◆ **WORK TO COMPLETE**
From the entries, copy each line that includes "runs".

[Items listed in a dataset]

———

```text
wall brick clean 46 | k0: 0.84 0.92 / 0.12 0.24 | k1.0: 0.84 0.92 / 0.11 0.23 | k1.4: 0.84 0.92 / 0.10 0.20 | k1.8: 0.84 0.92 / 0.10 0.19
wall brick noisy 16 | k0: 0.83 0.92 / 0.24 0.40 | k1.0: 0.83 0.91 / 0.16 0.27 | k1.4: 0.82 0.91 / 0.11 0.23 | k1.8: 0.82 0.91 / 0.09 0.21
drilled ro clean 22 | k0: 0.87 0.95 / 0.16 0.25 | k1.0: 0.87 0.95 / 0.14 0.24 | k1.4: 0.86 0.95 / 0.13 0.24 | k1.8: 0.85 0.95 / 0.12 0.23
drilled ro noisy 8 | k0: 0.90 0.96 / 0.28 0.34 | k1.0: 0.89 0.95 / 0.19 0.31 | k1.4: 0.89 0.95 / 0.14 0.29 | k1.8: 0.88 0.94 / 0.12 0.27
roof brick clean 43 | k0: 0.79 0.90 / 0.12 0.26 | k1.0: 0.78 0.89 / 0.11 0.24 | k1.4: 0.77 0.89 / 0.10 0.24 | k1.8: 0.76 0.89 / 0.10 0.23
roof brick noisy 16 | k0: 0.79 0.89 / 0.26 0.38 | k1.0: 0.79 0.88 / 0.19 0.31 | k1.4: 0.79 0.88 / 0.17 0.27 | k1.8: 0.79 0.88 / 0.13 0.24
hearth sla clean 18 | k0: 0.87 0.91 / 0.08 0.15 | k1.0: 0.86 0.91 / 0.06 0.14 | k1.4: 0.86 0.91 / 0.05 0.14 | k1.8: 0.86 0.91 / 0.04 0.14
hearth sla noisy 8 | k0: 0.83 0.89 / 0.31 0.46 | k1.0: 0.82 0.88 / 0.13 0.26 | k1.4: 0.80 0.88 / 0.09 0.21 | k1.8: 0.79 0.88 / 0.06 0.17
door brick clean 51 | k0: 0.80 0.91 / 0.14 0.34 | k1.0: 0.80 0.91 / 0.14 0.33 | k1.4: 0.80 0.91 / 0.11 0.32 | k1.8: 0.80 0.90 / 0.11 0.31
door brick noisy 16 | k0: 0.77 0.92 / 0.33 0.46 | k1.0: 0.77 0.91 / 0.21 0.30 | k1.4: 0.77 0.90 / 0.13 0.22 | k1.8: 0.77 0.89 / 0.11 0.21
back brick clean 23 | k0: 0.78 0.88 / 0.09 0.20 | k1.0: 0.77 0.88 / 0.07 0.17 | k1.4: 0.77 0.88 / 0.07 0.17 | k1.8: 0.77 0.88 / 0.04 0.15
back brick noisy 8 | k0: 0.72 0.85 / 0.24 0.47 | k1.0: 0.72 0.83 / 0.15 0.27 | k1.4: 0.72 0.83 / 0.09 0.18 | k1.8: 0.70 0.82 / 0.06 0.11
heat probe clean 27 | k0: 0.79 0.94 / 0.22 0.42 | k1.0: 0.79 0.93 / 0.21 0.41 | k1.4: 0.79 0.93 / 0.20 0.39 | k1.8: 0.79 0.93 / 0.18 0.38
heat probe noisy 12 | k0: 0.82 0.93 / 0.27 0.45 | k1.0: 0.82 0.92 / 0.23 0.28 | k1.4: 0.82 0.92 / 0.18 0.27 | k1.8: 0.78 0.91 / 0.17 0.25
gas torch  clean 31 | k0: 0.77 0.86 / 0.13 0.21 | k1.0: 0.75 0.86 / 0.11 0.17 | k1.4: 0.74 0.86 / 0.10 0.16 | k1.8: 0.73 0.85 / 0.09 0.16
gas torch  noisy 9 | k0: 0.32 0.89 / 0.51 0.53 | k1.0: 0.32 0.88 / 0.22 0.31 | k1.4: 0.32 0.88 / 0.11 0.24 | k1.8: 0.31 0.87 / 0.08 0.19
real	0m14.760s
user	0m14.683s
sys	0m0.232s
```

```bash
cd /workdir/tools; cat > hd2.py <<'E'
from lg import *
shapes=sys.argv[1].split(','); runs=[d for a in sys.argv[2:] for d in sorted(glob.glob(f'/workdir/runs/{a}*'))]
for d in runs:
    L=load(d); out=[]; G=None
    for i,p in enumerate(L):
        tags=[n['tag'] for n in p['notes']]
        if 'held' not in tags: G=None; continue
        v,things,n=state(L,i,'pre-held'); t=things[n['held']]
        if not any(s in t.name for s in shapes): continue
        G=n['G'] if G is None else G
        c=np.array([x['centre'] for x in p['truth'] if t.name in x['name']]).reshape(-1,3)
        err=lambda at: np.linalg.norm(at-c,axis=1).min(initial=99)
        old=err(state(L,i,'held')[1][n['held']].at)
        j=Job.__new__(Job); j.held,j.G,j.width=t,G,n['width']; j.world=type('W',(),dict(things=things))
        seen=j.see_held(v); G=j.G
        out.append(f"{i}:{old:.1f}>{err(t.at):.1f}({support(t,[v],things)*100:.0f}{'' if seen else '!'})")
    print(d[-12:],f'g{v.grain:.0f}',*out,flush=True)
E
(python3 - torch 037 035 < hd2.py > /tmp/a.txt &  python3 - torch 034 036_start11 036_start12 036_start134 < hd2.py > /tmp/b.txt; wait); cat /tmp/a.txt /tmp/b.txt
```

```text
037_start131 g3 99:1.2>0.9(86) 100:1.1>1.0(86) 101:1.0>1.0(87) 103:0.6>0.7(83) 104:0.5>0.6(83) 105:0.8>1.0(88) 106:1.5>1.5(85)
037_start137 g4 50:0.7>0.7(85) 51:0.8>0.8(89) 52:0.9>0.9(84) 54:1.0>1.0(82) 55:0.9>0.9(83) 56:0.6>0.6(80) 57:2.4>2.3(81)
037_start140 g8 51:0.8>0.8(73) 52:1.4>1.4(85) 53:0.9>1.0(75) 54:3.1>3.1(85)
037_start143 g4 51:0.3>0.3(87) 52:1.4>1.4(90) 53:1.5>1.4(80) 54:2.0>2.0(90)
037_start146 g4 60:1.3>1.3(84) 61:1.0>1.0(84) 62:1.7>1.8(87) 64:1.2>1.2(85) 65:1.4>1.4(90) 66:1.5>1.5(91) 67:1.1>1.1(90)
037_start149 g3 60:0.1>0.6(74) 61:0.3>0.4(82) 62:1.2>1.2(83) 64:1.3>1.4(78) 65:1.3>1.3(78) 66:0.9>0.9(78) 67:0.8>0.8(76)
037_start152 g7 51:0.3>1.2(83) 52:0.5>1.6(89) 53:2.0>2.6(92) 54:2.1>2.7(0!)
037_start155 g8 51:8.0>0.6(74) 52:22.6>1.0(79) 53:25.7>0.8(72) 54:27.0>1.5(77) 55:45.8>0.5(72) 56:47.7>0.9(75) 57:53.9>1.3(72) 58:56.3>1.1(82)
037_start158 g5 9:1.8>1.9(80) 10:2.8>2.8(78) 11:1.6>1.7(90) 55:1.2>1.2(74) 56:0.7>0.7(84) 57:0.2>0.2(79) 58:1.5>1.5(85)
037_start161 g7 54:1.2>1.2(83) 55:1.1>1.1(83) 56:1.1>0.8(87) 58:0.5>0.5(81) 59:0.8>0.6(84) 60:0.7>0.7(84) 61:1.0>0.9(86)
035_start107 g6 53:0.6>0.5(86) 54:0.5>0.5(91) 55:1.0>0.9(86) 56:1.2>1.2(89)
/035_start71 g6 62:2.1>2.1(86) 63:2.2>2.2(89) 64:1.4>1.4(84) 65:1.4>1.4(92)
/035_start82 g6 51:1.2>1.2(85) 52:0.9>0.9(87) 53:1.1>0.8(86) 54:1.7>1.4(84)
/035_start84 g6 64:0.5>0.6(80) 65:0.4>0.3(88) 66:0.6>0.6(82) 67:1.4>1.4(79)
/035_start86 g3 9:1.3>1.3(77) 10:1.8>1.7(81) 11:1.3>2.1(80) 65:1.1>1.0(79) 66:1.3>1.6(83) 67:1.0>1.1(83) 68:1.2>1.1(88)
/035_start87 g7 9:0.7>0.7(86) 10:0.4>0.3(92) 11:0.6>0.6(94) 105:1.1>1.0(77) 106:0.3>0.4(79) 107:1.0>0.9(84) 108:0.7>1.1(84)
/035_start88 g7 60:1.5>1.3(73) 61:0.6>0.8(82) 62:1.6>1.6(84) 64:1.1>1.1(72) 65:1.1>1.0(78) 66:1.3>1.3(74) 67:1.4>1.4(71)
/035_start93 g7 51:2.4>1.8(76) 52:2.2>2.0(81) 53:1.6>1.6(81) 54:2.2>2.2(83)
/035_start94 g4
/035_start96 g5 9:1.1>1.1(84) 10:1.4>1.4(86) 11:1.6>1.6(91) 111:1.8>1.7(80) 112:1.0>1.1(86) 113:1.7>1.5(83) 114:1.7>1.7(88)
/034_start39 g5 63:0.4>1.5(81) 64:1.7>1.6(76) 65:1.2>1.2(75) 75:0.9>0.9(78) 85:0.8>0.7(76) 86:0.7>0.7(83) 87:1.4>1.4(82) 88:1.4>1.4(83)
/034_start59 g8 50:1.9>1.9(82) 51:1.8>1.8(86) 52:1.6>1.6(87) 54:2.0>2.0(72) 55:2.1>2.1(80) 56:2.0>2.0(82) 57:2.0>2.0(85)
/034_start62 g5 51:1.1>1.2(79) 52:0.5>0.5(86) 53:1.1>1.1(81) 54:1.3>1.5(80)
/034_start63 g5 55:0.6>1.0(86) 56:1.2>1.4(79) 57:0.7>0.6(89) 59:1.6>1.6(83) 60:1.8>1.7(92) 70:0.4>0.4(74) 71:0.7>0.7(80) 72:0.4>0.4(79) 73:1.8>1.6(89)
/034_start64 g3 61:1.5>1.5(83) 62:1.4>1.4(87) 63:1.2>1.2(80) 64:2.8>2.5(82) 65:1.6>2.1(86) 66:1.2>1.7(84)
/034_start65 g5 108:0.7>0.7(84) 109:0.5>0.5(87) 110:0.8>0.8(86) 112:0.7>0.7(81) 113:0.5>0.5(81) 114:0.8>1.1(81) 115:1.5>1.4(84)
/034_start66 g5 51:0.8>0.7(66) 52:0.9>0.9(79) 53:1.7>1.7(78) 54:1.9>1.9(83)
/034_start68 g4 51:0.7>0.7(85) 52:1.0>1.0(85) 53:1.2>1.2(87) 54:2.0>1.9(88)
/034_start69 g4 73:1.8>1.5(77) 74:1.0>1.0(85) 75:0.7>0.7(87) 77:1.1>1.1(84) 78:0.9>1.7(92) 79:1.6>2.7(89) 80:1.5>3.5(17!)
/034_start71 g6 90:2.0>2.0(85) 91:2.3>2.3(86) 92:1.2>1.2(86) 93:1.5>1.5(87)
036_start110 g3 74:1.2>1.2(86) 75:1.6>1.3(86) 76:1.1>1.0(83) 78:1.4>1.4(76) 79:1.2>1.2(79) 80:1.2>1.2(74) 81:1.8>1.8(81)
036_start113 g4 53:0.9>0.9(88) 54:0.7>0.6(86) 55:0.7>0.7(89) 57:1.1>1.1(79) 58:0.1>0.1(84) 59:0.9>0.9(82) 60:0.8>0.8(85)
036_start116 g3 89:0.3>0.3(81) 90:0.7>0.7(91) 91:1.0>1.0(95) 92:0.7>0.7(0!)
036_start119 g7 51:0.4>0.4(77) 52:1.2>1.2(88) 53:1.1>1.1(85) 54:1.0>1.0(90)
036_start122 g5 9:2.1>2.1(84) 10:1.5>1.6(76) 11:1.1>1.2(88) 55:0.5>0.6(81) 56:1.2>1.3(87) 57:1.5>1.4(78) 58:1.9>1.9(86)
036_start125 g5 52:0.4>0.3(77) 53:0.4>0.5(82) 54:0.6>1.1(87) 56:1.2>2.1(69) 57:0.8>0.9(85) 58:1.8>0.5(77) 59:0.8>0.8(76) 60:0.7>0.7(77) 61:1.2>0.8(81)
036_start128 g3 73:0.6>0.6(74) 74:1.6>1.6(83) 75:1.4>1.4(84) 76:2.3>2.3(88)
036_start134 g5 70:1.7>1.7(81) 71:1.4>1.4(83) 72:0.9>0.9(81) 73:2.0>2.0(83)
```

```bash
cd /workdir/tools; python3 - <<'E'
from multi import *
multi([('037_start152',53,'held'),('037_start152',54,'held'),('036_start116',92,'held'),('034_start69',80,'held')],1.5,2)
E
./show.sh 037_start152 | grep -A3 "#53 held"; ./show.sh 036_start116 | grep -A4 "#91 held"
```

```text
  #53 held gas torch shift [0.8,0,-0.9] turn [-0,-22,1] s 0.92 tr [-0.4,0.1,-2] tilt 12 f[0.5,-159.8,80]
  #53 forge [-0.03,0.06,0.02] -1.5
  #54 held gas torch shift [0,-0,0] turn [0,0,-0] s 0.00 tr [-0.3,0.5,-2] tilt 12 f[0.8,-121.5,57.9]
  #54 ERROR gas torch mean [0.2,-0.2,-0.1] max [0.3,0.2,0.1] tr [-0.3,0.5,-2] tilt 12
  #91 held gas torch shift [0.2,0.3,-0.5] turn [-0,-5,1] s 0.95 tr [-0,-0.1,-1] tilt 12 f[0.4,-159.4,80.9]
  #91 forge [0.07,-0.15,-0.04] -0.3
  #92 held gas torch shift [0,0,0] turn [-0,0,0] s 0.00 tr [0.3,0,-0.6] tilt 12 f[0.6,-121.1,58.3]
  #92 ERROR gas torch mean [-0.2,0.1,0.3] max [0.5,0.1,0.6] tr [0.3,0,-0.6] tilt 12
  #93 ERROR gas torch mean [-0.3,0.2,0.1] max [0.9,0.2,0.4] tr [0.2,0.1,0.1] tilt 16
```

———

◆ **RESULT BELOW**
shapes=sys.argv[1].split(','); runs=[d for a in sys.argv[2:] for d in sorted(glob.glob(f'/workdir/runs/{a}*'))]
for d in runs:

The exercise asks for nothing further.